In the United States, we benefit greatly from the existence of independent nonprofit institutions in the fields of health, education, and social welfare. Indeed, most of our famous universities and hospitals are in that category. These institutions depend on a variety of sources of support, including payments from those they serve, tax-deductible contributions, and grants and contracts from foundations and governments. The element of consumer and provider choice is important. All this creates a framework that fosters diversity and innovation. For example, in health care, we have benefited greatly from the existence of independent nonprofit prepaid group practices. Doctors in the traditional sector tried hard to stop them, including using the power of the State. We never would have had this important innovation, if health care had been entirely provided or controlled by the public sector. The public sector is inherently the protector of the status quo. The established interests have all the power. Our independent nonprofit institutions are usually more socially responsible and long-term oriented than the for-profit sector, but less rigid than the public sector.

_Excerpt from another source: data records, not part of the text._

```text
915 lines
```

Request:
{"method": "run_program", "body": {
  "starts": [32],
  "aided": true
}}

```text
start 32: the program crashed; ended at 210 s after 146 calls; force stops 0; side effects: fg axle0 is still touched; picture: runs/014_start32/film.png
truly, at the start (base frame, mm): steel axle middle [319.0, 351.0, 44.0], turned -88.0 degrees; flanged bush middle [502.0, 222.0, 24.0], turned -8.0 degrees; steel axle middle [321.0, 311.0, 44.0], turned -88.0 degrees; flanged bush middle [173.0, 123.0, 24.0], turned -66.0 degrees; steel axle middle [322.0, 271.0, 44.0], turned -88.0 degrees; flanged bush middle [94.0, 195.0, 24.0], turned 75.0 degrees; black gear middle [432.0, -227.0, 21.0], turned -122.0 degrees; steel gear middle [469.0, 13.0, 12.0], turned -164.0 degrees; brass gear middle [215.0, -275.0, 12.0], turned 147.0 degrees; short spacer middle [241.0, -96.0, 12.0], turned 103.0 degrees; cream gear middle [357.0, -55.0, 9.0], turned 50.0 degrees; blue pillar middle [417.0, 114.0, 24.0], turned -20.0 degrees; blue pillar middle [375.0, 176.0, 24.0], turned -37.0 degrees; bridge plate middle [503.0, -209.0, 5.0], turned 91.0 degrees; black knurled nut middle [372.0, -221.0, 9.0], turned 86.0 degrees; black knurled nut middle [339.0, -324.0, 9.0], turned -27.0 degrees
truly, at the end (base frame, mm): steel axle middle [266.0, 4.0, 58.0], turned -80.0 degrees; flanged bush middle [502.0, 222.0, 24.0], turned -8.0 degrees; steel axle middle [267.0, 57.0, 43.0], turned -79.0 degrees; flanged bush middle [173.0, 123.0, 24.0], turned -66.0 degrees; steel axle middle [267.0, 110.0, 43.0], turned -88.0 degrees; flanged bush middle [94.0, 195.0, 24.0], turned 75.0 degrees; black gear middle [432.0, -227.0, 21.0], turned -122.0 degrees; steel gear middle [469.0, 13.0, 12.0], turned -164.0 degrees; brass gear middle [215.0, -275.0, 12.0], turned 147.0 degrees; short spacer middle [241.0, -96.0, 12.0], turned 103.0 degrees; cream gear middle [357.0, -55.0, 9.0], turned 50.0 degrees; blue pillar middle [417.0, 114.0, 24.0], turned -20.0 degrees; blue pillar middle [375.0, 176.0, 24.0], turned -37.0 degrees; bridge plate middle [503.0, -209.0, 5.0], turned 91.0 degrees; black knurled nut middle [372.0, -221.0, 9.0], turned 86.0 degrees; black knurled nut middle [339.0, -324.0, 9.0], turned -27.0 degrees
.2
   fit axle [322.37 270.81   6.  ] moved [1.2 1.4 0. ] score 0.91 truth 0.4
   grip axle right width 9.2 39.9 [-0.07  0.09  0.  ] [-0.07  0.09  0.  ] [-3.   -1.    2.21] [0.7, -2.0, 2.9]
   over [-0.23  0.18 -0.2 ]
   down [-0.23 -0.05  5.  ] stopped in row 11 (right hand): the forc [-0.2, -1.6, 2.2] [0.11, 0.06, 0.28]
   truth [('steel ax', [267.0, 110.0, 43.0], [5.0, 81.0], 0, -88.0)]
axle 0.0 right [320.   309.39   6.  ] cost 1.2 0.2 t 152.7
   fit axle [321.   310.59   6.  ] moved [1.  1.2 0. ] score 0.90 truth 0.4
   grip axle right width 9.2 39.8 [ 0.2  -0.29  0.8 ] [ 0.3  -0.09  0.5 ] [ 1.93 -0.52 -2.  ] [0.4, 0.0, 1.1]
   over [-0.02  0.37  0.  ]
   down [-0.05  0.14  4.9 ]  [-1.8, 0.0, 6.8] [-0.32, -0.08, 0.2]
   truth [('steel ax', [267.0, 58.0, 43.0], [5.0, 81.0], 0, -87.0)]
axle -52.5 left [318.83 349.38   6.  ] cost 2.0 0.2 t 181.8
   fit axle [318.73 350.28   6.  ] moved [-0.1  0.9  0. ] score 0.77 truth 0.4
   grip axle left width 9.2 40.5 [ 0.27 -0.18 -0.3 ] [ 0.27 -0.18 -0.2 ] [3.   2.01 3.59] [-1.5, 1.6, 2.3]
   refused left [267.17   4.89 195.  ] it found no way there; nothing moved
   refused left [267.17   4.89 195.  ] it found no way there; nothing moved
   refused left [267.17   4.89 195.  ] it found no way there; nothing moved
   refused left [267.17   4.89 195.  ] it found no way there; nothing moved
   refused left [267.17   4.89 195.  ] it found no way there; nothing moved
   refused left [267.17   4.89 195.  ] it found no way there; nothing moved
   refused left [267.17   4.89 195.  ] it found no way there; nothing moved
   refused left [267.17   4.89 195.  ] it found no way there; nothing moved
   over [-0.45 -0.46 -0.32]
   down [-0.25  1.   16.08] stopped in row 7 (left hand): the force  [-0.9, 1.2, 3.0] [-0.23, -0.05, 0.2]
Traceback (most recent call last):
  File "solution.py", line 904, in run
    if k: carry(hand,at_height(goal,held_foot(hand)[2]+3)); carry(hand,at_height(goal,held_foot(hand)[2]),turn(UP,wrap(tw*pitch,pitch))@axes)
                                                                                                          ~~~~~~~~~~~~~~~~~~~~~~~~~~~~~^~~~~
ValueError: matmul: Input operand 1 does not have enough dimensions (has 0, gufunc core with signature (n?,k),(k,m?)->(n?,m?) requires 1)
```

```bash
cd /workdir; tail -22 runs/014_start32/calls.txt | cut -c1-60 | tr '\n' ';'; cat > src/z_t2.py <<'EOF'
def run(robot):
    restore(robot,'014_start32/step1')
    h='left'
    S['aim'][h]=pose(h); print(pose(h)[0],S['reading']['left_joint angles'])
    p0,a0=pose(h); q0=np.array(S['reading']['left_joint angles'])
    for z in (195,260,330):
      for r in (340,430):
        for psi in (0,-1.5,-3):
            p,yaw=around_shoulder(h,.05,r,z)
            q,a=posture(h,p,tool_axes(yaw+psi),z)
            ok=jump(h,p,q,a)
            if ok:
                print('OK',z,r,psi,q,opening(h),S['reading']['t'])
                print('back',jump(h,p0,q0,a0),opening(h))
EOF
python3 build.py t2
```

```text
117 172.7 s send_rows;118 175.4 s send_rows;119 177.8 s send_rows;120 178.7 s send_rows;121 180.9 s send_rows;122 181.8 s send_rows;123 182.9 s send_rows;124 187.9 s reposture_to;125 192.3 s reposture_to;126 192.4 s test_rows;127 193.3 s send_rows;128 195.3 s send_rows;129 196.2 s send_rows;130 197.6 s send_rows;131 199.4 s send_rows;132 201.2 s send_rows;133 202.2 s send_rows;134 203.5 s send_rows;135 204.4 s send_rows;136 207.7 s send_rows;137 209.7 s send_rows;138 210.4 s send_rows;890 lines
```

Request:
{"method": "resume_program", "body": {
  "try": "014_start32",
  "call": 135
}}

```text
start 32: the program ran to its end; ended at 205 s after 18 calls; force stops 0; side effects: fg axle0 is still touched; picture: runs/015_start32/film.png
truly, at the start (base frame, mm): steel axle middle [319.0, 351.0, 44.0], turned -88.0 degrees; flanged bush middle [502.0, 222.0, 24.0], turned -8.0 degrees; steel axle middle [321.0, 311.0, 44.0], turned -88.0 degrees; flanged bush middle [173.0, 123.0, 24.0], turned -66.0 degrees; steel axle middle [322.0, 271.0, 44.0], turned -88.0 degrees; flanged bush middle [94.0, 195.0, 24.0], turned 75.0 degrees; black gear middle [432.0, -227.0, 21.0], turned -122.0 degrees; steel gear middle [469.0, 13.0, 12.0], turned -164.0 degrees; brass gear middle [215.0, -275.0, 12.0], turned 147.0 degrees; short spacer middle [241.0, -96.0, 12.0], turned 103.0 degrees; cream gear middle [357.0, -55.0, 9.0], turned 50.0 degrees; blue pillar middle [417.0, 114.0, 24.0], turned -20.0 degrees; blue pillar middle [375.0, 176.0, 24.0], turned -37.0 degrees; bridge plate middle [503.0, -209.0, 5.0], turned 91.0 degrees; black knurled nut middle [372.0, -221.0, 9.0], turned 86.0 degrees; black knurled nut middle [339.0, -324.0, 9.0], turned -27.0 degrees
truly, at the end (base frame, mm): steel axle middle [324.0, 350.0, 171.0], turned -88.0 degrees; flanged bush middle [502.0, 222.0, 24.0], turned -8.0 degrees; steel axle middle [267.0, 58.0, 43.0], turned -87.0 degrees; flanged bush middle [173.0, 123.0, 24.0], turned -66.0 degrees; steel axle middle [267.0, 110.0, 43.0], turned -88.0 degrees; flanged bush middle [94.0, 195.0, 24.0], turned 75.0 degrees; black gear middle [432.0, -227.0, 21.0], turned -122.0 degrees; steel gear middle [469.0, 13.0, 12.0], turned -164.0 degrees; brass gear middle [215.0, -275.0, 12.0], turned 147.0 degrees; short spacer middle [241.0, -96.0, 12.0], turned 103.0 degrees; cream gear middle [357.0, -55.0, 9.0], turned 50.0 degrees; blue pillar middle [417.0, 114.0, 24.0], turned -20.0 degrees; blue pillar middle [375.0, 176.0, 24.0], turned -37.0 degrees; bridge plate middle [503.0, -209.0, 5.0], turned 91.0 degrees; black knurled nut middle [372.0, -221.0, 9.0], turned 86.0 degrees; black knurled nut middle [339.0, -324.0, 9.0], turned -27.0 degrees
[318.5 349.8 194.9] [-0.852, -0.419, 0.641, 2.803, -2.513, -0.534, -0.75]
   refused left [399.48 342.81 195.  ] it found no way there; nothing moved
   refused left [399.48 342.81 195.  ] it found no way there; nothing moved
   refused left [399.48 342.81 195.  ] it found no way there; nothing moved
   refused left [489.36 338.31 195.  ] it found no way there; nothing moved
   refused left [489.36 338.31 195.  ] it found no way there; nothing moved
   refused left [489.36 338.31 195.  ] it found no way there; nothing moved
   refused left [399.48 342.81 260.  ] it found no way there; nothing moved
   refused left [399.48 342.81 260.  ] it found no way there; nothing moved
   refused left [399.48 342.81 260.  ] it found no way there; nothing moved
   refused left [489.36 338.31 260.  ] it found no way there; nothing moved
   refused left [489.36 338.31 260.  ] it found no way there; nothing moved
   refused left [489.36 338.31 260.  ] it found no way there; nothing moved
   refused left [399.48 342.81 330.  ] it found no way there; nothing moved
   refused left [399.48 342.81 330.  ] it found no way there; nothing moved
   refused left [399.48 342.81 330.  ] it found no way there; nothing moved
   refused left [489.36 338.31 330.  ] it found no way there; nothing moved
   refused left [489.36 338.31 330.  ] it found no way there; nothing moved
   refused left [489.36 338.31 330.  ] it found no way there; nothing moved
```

Of course, independent (nongovernmental) institutions in health care and finance also exist in Europe. The sickness funds of Belgium, the Netherlands, and the Federal Republic of Germany are independent nonprofit institutions, as are many of their hospitals. Britain has independent provident associations as well as independent hospitals, both nonprofit and investor-owned. The challenge for European societies is to find ways to expand the roles of independent institutions to take advantage of their flexibility and potential for innovation, without sacrificing the social goal of universal access. For example, the British Government is now proposing to transform NHS hospitals into self-governing NHS Trusts, potentially a very productive step in the direction of greater decentralization and greater tolerance of innovation (Working for Patients, 1989).

Prepaid group practice

There has been a great deal of European interest in American multispecialty prepaid group practice, (e.g., Kaiser Permanente, Harvard Community Health Plan, and Group Health Cooperative of Puget Sound). I use the term "prepaid group practice" rather than "health maintenance organization" (HMO), because the latter is quite nonspecific and is also used to describe what amounts to insurance arrangements with little actual organization and management of care. There has been a great deal of research and documentation of the performance of these organizations (Luft, 1981; Manning et al., 1984). Prepaid group practices combine multispecialty group practice and periodic, per capita payment set in advance in a competitive marketplace. The patients always have an annual choice of health plan, so the prepaid group practice has some incentive to solve patients' medical problems while holding down the cost--in short, to give value for money. This feature probably makes prepaid group practice unique, and therefore understandably an object of considerable interest. Their incentive to seek efficiency in the United States is often attenuated by a lack of serious competitors and by employer practices and features of our tax laws that subsidize employees' choice of more versus less costly health care arrangements. Nevertheless, these organizations have developed a number of characteristics worthy of study and emulation by others.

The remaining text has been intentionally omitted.